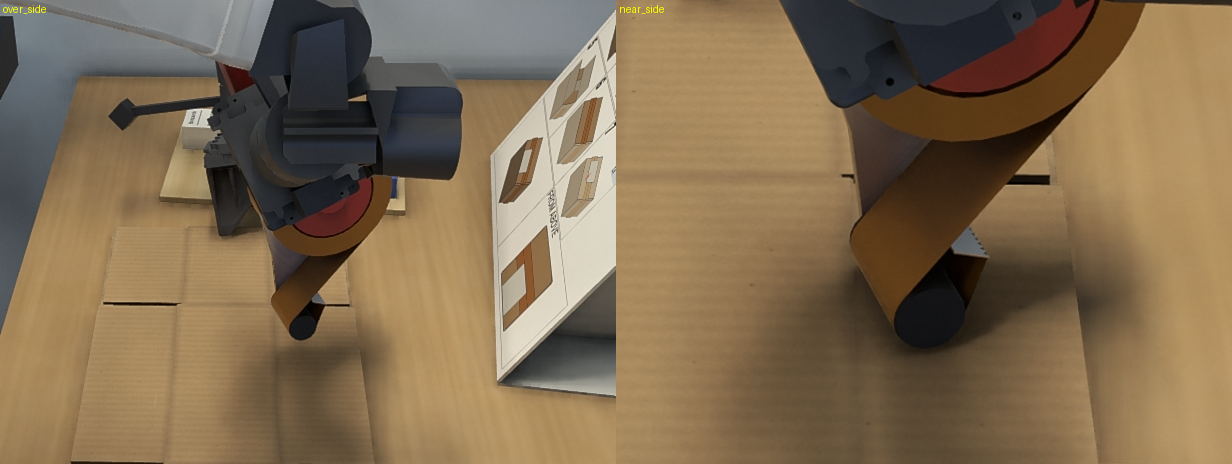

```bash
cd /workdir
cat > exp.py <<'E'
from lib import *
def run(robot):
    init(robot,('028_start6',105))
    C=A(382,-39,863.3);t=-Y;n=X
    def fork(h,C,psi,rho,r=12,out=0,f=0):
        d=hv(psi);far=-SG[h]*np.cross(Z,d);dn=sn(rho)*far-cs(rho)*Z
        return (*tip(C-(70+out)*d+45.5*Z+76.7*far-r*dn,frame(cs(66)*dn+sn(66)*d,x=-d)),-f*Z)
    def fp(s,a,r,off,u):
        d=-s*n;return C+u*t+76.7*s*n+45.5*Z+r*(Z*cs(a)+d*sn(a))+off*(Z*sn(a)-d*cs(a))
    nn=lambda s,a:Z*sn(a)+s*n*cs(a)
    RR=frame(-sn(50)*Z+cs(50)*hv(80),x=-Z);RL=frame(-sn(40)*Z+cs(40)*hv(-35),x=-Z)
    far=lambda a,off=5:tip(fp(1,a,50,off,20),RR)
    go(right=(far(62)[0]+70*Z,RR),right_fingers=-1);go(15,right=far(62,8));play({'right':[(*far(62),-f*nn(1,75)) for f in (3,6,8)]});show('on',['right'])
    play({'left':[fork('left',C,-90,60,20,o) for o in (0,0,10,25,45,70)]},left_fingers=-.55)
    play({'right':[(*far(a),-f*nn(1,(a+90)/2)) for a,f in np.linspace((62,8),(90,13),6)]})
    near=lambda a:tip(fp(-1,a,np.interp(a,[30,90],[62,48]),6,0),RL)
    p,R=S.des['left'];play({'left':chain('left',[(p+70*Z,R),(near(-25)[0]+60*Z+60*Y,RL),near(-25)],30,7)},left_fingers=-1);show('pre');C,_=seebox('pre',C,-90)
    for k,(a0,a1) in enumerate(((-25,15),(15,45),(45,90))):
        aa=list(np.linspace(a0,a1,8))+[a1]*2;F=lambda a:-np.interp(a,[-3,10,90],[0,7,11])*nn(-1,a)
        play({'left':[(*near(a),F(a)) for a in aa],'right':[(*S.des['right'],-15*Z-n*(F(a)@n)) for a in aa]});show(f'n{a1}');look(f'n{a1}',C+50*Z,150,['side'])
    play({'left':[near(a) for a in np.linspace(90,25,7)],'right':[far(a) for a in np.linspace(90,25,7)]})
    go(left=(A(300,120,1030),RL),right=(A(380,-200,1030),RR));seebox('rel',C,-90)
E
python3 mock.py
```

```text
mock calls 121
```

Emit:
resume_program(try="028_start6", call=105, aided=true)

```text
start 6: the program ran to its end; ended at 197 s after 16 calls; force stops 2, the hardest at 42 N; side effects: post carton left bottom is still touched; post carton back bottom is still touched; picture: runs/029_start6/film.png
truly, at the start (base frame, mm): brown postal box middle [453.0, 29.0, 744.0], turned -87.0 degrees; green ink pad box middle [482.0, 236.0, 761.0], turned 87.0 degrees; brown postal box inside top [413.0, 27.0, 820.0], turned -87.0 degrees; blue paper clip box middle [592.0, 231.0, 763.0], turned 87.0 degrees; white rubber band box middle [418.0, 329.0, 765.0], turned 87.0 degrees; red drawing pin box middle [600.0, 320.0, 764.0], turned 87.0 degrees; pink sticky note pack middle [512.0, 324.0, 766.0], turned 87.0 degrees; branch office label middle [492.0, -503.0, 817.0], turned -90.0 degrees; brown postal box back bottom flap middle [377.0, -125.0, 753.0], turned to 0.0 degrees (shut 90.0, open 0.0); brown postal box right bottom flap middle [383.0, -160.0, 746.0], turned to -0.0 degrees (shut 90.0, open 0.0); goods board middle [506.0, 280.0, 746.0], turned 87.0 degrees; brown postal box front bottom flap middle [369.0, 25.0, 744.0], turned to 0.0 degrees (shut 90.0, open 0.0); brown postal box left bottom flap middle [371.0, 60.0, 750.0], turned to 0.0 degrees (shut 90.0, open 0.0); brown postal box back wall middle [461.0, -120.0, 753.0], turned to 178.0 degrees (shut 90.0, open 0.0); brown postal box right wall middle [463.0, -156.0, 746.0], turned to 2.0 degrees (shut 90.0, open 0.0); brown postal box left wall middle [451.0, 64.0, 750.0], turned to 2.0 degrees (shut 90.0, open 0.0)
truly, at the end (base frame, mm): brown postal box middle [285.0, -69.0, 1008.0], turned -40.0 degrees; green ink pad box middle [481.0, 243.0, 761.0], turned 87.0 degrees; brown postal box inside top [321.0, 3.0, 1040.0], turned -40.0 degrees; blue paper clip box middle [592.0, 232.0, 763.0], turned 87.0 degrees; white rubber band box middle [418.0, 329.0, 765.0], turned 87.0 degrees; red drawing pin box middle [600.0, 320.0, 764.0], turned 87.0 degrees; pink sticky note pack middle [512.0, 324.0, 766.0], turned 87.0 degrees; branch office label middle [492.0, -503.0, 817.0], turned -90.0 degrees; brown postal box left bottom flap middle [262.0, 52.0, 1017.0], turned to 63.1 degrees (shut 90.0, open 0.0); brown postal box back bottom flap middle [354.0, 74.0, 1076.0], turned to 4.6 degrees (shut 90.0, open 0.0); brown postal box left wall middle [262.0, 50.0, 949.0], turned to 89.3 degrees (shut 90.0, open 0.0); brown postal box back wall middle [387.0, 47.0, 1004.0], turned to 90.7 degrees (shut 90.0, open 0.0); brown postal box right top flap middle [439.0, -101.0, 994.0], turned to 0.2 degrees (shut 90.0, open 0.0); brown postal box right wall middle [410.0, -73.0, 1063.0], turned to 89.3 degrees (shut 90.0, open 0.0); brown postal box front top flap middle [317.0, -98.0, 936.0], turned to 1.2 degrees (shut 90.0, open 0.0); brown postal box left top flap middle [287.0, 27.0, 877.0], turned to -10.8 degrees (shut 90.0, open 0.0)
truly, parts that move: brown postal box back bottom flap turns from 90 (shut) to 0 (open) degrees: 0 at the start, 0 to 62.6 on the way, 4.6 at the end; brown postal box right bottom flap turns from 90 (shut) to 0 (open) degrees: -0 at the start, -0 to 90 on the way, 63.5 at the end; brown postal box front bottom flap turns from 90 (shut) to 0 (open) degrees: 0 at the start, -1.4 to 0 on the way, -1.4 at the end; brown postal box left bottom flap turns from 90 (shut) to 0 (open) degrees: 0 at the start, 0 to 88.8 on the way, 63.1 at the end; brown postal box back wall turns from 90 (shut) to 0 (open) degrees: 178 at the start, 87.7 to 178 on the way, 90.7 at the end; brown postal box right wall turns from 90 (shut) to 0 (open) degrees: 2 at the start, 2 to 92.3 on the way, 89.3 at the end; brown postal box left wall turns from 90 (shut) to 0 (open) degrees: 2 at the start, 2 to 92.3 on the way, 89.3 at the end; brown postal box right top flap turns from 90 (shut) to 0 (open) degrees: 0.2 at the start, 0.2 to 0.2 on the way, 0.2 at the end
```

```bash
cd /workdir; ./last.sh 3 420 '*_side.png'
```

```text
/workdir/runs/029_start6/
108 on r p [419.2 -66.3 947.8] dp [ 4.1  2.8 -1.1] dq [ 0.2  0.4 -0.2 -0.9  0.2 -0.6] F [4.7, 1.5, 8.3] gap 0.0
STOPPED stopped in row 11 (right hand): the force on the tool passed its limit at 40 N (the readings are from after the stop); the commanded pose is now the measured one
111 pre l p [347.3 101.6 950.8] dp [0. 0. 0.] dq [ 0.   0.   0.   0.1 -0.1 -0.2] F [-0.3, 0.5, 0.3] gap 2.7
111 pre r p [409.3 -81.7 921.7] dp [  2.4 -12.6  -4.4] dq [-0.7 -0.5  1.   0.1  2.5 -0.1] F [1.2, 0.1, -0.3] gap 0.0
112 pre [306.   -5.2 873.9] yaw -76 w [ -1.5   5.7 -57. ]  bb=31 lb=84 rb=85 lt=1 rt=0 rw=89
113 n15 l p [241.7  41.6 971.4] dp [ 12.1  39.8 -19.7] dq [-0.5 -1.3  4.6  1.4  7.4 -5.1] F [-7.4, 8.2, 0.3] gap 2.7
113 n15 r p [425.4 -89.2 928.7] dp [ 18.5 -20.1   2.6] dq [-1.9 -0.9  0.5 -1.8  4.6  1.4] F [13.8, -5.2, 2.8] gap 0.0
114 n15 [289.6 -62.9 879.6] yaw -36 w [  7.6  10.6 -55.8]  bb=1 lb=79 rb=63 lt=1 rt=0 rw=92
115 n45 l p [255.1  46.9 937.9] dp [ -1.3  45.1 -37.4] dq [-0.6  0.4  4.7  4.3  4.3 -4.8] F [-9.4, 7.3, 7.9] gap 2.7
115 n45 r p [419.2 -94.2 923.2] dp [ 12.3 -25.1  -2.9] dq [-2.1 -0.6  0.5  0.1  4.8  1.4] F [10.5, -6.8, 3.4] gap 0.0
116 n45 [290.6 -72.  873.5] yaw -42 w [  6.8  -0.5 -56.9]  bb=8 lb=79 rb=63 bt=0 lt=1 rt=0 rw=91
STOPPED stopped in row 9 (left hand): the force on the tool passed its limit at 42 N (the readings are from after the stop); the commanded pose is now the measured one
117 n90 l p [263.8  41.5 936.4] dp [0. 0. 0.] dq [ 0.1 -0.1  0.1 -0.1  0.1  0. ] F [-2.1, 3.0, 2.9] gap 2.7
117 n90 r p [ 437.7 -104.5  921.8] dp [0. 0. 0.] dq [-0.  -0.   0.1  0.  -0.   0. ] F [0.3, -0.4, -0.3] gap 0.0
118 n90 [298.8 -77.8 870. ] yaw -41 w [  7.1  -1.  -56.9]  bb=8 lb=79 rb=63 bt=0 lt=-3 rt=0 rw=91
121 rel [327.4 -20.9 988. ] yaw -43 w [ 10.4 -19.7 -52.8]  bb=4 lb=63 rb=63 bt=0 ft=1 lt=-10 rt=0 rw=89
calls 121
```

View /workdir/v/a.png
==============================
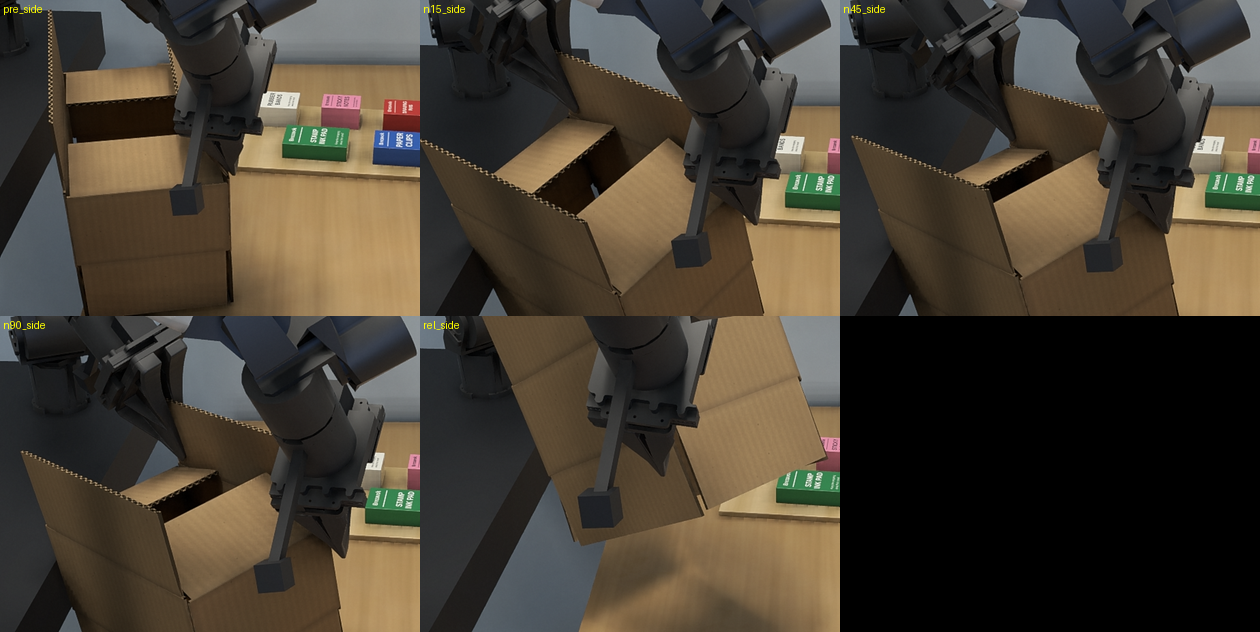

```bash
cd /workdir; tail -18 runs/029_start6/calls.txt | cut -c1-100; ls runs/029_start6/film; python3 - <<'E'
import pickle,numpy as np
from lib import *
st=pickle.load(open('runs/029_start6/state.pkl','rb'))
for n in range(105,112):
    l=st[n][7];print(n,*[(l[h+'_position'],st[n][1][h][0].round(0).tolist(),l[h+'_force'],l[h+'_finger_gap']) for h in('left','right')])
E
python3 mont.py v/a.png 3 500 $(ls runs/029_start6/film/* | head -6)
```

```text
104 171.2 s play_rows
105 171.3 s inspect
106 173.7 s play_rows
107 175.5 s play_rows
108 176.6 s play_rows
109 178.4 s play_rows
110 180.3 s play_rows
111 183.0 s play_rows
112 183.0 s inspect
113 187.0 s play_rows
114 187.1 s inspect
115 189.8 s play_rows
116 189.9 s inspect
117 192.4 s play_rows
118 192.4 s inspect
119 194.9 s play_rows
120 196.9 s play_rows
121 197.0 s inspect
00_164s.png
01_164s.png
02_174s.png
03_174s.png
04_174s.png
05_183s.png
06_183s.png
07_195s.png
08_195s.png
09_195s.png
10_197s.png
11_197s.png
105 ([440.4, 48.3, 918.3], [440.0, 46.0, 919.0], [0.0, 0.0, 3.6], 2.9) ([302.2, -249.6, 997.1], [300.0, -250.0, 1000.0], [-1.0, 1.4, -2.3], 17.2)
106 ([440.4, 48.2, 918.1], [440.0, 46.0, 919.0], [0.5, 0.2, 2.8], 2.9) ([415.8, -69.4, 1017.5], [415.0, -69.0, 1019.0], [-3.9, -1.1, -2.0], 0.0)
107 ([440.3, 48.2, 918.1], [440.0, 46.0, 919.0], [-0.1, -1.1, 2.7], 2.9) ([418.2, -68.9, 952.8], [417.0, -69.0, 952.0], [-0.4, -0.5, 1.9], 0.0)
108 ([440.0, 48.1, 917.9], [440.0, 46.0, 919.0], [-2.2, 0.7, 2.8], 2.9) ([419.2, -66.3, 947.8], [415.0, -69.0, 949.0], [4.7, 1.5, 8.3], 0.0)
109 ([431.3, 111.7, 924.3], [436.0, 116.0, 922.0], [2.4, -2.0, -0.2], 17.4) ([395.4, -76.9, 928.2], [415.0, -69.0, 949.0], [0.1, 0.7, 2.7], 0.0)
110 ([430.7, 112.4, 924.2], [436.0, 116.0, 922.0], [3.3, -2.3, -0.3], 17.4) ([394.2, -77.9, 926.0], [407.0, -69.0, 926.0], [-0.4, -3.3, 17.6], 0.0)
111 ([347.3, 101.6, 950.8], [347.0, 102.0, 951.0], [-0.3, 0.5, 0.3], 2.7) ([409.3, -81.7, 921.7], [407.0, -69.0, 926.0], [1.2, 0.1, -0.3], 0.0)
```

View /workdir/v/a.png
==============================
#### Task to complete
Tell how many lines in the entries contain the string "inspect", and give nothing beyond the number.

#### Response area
6